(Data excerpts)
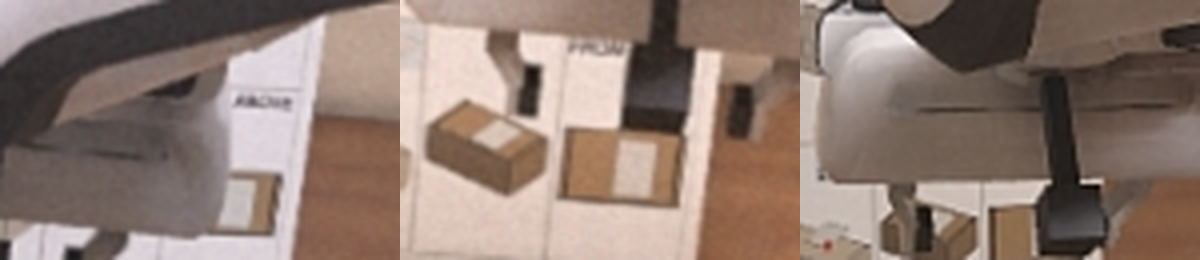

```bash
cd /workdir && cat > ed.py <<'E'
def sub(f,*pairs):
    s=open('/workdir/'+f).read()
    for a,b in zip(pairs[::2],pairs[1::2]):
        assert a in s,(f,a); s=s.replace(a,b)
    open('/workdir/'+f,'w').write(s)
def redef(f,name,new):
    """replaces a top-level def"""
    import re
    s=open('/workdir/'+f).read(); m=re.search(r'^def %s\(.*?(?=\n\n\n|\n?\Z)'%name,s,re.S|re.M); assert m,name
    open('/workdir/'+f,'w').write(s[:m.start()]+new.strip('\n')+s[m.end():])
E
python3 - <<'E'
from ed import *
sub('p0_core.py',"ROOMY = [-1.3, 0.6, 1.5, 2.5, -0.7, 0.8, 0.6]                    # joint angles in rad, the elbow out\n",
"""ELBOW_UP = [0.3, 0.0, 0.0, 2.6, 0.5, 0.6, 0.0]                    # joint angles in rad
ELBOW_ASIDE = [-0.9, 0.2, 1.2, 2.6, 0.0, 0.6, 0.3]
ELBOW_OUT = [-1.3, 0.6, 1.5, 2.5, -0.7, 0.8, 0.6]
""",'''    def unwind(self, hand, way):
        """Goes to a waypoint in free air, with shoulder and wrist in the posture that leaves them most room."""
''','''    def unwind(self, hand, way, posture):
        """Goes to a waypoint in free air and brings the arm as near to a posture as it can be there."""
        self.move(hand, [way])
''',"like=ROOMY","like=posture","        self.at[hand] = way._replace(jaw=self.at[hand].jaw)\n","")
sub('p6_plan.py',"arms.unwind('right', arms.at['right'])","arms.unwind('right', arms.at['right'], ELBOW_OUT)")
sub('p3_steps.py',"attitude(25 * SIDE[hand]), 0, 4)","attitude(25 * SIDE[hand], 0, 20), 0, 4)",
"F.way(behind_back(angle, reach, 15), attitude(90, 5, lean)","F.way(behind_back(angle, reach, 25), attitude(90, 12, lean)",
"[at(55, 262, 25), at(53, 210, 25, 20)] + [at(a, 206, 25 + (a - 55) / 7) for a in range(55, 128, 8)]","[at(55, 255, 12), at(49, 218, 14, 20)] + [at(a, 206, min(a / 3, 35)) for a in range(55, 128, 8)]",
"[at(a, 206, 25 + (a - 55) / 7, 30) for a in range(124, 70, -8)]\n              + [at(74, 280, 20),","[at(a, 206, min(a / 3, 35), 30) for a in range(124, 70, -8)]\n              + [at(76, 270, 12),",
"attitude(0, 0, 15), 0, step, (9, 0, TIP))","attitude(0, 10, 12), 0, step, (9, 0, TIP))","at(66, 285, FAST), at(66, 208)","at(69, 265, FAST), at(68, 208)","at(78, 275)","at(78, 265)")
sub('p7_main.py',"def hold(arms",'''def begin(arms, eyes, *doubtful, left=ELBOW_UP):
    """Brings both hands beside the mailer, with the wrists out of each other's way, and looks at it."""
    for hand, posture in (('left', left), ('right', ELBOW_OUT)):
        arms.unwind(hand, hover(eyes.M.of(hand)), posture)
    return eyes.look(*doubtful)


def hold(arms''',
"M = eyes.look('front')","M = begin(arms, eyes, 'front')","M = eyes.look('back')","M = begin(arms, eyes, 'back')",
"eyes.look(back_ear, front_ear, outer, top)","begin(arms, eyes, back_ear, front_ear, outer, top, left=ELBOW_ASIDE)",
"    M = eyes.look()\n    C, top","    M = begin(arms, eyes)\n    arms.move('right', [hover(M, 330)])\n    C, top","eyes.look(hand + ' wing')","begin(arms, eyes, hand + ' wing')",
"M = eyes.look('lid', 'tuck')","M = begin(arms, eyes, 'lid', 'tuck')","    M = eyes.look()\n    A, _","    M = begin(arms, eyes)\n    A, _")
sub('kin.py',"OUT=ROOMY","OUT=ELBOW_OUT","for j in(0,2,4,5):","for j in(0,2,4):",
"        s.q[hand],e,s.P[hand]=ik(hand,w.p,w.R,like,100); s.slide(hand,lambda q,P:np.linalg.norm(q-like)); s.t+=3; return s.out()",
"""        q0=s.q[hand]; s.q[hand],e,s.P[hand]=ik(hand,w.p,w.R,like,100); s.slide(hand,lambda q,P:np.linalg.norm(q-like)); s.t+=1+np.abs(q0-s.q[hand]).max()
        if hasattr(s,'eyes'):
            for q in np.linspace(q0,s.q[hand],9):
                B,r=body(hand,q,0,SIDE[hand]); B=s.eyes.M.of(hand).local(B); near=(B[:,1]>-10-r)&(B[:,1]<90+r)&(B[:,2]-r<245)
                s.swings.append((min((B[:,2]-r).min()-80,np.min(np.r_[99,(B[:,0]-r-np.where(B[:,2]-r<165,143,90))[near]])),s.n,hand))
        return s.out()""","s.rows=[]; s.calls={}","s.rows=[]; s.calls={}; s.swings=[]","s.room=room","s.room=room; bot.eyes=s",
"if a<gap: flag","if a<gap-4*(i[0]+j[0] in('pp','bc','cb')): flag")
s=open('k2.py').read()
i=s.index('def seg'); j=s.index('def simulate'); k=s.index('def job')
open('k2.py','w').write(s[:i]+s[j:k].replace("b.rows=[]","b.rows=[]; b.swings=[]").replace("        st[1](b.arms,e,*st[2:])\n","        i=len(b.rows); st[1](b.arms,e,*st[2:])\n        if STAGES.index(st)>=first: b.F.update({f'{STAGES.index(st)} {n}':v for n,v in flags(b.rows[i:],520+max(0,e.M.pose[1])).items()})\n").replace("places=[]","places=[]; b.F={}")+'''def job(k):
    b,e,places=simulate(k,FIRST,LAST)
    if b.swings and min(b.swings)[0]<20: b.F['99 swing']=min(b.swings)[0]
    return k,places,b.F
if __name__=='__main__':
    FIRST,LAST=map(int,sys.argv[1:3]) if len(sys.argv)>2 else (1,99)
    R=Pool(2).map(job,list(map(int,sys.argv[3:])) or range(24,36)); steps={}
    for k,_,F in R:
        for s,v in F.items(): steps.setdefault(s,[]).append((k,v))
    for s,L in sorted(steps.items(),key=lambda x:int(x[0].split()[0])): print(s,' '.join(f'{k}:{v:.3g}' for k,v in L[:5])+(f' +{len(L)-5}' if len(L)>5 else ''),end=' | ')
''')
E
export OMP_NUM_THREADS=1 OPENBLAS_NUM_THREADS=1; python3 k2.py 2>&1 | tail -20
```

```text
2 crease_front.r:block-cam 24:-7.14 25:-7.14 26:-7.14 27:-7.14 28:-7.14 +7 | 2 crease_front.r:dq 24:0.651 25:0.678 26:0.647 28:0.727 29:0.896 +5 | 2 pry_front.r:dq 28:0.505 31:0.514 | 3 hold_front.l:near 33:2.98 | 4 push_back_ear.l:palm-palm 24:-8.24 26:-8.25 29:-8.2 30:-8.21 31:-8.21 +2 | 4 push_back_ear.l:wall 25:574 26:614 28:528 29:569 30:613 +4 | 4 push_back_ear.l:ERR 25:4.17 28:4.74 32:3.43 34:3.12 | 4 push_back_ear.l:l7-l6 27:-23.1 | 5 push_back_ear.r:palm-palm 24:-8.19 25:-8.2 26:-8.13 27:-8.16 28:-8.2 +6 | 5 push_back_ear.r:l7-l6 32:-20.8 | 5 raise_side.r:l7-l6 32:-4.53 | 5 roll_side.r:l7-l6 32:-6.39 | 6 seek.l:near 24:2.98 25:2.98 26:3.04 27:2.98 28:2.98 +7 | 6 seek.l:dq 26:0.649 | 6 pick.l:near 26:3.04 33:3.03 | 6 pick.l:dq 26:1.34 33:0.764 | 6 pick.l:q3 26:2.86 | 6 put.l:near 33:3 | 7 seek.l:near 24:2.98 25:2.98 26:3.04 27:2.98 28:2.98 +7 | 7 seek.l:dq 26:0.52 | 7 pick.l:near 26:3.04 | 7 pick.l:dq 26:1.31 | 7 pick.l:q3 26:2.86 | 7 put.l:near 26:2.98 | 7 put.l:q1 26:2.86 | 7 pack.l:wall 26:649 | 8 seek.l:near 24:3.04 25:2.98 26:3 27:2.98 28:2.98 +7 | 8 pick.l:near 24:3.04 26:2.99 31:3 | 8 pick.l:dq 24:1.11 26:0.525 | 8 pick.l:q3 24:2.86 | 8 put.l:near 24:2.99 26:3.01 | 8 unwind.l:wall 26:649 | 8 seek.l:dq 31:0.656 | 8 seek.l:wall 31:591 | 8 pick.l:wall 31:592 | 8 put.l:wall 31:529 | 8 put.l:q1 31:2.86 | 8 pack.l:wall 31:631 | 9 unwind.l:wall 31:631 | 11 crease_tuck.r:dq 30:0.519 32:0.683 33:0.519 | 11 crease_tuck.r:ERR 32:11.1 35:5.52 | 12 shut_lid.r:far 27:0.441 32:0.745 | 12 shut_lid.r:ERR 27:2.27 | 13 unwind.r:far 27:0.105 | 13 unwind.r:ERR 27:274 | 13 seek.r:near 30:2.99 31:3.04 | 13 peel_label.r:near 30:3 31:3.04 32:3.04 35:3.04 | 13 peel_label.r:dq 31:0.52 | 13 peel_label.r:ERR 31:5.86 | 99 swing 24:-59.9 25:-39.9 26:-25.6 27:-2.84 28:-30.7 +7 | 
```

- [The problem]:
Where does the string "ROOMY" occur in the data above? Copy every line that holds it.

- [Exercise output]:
sub('p0_core.py',"ROOMY = [-1.3, 0.6, 1.5, 2.5, -0.7, 0.8, 0.6]                    # joint angles in rad, the elbow out\n",
''',"like=ROOMY","like=posture","        self.at[hand] = way._replace(jaw=self.at[hand].jaw)\n","")
sub('kin.py',"OUT=ROOMY","OUT=ELBOW_OUT","for j in(0,2,4,5):","for j in(0,2,4):",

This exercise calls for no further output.